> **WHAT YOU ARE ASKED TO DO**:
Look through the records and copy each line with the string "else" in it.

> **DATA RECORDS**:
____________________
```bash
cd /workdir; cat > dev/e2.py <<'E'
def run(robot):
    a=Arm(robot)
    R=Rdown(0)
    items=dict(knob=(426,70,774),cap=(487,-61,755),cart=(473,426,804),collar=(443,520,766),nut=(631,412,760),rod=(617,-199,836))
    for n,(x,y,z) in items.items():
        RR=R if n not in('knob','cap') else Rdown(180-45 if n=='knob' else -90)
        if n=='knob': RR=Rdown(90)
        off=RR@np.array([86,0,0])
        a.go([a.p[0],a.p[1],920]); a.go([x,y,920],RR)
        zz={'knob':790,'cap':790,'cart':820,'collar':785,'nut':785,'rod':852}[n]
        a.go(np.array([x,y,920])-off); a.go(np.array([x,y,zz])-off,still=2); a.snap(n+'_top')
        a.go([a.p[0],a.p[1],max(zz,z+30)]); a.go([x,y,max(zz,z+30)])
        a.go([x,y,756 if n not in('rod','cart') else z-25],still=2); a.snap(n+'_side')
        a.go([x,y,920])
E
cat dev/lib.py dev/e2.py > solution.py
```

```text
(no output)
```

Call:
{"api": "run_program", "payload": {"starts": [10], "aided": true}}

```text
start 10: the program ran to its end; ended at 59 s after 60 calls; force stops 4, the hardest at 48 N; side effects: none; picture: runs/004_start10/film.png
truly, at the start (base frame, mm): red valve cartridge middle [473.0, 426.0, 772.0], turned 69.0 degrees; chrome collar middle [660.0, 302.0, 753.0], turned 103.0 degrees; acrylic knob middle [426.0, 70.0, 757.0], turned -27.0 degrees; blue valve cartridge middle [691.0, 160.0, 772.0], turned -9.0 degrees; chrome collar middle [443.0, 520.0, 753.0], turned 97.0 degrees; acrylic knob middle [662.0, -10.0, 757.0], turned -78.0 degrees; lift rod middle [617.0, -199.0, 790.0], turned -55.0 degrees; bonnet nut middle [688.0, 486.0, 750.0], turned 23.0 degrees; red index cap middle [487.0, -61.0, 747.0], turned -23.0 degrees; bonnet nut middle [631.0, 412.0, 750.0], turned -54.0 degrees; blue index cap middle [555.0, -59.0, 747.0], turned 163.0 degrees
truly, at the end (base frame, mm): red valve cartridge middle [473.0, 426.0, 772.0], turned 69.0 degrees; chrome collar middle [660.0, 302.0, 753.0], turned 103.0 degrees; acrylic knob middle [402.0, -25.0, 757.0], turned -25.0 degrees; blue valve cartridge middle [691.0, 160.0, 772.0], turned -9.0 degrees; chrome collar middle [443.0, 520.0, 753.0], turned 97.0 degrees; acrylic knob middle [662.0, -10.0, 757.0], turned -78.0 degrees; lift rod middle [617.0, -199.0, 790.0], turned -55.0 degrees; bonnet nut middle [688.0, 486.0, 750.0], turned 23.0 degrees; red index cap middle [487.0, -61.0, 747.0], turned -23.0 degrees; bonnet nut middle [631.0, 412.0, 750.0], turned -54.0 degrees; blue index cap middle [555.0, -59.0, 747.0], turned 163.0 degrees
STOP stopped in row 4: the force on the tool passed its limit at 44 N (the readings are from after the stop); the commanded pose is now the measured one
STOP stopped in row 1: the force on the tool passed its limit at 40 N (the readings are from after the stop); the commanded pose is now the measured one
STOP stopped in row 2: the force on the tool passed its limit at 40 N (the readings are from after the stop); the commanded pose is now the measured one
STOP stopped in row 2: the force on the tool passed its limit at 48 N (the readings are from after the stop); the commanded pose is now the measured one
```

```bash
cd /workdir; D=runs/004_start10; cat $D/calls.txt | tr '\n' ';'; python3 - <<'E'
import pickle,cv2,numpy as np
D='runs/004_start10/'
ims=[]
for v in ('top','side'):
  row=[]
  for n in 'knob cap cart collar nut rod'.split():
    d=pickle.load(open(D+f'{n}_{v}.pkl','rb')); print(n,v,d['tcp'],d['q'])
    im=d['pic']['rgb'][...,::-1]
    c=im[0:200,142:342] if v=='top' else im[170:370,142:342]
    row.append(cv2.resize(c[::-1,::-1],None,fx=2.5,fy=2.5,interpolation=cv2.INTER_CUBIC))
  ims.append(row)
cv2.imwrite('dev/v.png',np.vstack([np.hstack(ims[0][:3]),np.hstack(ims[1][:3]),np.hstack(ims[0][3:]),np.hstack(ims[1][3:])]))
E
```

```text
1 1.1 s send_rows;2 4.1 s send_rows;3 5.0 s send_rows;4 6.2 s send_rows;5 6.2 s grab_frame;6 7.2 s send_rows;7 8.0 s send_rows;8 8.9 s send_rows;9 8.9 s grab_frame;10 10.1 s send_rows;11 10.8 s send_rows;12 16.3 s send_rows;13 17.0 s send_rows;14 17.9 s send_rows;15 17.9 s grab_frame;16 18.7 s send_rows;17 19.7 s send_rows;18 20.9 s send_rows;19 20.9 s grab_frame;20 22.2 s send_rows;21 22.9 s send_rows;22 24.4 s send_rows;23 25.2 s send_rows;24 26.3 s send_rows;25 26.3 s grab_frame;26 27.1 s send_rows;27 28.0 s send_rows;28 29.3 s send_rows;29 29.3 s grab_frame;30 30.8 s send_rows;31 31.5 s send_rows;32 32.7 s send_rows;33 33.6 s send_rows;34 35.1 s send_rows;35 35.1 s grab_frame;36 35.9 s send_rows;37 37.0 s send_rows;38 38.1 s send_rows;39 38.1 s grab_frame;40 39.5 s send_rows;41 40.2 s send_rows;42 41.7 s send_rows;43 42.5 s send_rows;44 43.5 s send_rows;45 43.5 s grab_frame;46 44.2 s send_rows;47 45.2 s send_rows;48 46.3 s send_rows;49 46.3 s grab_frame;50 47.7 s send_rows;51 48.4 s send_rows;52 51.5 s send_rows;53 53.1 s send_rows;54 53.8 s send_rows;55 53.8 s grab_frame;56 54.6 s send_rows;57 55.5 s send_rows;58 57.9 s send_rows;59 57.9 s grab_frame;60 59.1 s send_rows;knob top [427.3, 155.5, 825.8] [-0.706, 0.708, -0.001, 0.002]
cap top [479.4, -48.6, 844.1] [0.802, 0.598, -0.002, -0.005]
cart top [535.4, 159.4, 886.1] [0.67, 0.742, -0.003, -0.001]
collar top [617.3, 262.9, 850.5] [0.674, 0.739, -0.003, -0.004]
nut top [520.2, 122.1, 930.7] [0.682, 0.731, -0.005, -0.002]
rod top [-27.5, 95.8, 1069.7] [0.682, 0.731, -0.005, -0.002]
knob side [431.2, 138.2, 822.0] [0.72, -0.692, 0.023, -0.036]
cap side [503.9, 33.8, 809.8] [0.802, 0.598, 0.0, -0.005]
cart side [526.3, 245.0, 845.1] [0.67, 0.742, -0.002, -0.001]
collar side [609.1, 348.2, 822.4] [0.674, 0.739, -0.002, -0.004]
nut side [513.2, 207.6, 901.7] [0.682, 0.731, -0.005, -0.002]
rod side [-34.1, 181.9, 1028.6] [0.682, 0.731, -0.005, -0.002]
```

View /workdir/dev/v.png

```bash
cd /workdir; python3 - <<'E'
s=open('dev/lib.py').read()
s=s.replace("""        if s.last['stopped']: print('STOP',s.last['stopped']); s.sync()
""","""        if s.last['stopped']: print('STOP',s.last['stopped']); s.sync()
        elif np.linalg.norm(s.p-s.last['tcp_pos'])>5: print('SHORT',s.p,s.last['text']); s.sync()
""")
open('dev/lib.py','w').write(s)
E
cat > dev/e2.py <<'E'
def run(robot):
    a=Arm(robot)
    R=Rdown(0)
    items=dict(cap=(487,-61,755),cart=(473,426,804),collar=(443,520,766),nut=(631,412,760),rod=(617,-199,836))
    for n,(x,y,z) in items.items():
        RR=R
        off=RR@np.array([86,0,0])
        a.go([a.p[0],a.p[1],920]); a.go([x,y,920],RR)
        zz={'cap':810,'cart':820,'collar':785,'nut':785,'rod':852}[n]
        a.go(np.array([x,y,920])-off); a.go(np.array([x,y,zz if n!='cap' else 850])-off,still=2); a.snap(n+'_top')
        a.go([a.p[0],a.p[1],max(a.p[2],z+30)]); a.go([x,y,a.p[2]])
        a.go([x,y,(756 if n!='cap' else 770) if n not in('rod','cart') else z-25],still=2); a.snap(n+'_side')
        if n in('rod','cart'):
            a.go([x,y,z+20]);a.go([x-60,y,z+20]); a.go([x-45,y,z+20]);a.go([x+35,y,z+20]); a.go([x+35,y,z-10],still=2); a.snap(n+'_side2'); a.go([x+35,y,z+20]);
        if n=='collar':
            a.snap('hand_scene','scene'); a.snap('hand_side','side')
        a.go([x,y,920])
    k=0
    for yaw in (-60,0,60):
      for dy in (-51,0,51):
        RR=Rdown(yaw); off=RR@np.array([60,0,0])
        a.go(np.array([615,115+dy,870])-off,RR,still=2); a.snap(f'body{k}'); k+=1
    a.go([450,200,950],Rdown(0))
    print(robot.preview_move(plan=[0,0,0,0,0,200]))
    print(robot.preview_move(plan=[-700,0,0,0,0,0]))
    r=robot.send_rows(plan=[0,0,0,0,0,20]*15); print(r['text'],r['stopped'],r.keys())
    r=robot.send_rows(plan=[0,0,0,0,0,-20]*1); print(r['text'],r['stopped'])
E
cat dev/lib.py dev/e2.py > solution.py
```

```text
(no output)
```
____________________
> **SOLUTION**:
        RR=R if n not in('knob','cap') else Rdown(180-45 if n=='knob' else -90)
        a.go([x,y,756 if n not in('rod','cart') else z-25],still=2); a.snap(n+'_side')
    c=im[0:200,142:342] if v=='top' else im[170:370,142:342]
        a.go(np.array([x,y,920])-off); a.go(np.array([x,y,zz if n!='cap' else 850])-off,still=2); a.snap(n+'_top')
        a.go([x,y,(756 if n!='cap' else 770) if n not in('rod','cart') else z-25],still=2); a.snap(n+'_side')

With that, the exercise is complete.